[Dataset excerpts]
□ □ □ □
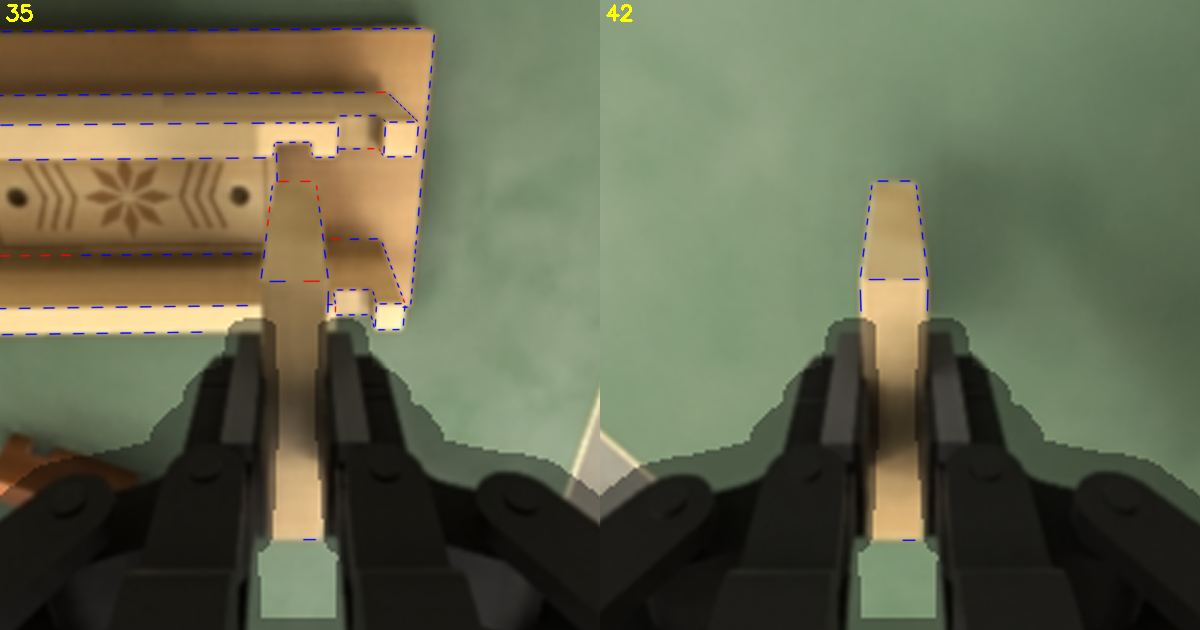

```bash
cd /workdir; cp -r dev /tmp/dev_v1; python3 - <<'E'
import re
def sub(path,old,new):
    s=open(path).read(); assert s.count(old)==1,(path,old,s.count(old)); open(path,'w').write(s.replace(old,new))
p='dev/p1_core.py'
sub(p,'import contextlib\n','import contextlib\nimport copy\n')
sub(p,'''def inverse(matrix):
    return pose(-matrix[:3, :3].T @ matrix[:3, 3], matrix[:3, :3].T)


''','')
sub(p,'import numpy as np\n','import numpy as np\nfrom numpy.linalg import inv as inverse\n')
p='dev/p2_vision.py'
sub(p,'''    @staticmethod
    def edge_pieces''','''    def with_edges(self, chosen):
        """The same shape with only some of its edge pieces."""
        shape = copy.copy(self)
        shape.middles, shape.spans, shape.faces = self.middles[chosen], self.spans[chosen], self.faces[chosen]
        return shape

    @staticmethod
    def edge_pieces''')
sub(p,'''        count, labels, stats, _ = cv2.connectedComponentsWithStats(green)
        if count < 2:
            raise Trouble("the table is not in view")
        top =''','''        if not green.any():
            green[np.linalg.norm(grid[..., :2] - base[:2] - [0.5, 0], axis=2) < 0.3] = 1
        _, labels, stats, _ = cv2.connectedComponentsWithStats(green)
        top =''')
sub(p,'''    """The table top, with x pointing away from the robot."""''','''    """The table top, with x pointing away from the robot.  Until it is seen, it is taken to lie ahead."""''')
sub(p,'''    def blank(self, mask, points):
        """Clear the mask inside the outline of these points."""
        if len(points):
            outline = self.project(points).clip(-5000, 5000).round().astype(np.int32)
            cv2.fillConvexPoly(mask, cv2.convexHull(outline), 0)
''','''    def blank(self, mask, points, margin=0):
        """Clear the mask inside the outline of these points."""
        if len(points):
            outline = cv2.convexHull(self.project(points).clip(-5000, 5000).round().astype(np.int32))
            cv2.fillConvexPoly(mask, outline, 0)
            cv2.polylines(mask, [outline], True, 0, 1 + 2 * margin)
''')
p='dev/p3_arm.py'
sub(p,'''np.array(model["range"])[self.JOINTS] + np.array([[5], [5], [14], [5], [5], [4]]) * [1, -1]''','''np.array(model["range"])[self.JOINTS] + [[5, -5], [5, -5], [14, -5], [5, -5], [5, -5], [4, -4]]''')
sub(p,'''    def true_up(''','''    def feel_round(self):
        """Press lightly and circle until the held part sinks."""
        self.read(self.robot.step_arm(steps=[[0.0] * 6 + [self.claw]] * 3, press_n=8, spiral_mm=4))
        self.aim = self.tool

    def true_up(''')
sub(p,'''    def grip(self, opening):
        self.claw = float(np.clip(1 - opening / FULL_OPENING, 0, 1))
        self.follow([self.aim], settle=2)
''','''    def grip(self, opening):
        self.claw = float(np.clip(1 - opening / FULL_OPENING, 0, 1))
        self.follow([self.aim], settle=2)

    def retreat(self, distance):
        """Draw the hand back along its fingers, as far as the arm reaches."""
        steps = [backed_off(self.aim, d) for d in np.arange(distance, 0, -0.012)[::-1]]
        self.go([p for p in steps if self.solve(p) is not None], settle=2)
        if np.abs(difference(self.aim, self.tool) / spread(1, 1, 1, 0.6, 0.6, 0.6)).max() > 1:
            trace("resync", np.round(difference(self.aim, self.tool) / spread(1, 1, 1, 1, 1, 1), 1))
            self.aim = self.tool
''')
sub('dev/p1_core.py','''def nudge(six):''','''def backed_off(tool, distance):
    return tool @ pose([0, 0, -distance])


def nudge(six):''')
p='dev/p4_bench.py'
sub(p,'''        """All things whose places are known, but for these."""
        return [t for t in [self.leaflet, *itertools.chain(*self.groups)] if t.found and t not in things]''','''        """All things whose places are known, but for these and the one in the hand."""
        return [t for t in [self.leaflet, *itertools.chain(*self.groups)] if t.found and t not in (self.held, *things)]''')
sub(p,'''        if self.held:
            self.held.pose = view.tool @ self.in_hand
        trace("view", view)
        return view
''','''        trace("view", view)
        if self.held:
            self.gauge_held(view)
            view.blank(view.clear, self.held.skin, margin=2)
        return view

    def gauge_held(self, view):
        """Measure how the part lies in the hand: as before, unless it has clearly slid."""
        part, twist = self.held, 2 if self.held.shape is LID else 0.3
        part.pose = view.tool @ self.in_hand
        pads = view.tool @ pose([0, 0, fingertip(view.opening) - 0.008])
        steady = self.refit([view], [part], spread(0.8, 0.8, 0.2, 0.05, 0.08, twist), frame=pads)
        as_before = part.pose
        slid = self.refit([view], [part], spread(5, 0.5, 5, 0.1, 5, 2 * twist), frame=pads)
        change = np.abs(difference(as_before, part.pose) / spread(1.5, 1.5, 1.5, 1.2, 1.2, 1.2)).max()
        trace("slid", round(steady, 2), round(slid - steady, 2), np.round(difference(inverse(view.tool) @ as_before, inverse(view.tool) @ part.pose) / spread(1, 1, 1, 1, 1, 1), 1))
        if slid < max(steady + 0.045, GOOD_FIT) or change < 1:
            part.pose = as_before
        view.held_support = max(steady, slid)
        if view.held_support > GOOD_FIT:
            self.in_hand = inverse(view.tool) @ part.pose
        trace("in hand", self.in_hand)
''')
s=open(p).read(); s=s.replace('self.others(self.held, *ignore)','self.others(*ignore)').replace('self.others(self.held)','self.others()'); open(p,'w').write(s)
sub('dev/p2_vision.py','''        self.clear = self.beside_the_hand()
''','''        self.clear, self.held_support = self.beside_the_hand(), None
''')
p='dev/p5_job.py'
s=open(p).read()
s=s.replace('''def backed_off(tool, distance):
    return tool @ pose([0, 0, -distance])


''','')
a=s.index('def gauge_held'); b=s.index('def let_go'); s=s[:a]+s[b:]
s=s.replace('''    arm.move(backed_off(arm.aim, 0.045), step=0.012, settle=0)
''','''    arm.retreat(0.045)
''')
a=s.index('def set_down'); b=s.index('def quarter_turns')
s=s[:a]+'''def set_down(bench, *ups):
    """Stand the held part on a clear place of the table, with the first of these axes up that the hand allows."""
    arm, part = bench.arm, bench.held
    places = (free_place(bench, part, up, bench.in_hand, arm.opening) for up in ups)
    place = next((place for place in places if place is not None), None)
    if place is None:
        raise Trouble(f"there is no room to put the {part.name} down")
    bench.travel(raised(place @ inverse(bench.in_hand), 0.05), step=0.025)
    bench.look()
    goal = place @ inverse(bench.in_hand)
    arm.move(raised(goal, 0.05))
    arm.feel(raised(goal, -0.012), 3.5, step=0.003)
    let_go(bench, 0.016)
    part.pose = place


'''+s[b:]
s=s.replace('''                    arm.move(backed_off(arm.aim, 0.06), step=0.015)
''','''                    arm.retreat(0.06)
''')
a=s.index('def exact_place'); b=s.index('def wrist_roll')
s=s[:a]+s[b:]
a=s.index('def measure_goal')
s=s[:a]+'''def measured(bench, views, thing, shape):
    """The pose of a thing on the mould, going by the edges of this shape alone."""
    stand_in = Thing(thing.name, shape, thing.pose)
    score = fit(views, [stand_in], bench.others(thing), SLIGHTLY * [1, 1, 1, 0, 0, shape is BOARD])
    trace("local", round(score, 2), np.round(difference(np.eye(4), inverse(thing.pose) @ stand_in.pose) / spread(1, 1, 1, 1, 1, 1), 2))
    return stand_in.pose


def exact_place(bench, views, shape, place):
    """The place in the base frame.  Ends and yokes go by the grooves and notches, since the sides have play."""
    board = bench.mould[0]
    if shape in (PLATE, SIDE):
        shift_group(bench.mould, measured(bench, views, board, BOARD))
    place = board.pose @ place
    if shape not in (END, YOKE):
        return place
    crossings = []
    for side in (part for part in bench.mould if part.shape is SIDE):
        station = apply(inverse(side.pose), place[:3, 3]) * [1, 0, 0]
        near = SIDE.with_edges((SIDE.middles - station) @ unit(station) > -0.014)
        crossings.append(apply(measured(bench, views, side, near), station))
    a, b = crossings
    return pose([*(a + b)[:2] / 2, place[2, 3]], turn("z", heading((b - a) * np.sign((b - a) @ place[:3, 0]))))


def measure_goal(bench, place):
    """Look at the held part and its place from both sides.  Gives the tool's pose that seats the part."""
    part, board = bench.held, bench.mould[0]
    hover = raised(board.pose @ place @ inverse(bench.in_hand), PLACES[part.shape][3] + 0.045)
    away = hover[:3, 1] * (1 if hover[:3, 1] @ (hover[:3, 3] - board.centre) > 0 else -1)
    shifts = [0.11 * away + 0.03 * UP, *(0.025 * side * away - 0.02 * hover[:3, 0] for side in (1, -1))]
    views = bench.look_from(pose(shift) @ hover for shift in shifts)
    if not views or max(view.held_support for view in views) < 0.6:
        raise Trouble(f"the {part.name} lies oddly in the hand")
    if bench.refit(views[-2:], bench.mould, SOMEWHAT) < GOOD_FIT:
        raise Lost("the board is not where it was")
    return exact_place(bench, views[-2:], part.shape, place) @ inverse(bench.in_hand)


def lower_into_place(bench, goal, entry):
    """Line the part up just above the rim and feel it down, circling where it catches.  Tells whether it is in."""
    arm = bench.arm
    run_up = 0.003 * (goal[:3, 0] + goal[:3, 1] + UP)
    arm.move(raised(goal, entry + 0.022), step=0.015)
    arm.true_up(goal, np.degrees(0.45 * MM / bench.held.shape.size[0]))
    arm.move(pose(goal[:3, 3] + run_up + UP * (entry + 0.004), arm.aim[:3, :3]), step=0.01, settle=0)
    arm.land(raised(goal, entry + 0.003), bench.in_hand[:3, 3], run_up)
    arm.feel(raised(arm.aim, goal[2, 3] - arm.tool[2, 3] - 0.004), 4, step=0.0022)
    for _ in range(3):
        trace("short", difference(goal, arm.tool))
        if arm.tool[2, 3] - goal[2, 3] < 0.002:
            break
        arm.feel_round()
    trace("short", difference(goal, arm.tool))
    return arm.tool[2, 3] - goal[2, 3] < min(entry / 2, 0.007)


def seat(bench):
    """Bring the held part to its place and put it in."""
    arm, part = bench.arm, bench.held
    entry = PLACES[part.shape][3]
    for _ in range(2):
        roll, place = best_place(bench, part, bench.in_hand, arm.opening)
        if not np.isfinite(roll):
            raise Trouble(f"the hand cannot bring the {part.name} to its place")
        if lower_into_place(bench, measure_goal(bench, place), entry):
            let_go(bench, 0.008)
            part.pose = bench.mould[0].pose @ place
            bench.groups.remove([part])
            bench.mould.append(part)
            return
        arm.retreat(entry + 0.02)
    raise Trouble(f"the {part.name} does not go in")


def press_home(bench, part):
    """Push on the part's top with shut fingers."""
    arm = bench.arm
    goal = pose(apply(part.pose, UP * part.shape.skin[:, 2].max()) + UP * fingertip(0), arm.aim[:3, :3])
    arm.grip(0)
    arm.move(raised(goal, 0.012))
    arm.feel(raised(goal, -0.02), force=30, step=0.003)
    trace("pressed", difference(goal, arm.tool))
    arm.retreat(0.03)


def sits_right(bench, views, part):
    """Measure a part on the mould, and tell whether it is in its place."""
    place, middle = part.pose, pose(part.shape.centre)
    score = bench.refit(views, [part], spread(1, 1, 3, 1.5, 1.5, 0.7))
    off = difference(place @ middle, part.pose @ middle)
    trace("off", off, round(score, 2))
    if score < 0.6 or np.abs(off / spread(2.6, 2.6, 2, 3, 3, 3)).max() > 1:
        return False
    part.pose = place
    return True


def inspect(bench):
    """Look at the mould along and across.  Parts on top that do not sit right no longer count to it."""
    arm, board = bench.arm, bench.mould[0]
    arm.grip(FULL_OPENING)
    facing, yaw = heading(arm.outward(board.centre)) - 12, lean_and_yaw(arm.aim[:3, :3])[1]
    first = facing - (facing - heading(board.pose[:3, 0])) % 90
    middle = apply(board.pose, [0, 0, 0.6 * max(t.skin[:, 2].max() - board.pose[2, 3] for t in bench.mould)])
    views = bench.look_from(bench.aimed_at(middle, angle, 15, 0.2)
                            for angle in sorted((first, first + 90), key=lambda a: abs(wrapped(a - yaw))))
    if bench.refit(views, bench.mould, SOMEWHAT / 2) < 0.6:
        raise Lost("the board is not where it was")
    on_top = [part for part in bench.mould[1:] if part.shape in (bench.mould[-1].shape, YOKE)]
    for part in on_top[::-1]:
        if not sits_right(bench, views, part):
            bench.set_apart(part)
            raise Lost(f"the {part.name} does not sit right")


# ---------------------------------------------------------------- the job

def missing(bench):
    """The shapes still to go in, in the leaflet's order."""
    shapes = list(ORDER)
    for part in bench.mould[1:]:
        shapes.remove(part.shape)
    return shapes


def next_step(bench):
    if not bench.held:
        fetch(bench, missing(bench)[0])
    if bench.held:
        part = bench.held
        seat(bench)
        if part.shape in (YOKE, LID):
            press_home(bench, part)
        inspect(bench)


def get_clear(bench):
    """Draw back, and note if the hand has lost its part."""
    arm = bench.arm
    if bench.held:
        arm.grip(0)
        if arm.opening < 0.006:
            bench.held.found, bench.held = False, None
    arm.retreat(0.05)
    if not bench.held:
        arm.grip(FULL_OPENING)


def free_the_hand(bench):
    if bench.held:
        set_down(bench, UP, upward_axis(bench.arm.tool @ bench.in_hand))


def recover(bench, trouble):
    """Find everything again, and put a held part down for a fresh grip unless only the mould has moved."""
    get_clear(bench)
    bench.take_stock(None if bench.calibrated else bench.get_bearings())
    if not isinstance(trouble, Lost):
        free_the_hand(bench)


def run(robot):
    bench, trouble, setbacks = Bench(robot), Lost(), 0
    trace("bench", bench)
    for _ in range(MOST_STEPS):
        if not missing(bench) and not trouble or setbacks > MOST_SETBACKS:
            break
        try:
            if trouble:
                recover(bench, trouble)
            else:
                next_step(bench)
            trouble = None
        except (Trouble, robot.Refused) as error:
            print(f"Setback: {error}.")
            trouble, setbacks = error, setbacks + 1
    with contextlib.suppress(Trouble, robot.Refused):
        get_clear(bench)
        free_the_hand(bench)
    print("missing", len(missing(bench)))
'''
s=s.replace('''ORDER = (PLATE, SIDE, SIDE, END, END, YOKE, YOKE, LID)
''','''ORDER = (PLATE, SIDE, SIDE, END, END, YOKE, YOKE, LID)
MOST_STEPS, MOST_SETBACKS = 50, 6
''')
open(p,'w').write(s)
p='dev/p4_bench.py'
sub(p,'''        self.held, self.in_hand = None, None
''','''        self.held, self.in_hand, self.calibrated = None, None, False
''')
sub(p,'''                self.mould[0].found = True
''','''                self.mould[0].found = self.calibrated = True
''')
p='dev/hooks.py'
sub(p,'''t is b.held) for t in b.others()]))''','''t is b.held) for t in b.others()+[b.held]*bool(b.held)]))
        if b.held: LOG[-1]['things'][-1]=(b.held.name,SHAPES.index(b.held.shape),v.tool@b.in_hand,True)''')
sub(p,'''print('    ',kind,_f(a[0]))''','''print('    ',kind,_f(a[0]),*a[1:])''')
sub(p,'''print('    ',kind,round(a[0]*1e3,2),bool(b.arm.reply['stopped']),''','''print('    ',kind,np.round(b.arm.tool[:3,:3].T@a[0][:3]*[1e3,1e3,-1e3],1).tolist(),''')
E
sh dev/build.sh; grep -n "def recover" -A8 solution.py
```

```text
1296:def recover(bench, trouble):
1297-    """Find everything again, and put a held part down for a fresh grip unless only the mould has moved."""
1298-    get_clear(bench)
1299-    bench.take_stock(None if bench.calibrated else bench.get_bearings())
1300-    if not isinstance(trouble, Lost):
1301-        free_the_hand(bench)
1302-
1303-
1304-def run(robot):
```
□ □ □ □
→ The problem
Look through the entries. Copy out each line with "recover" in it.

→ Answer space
def recover(bench, trouble):
                recover(bench, trouble)
sh dev/build.sh; grep -n "def recover" -A8 solution.py
1296:def recover(bench, trouble):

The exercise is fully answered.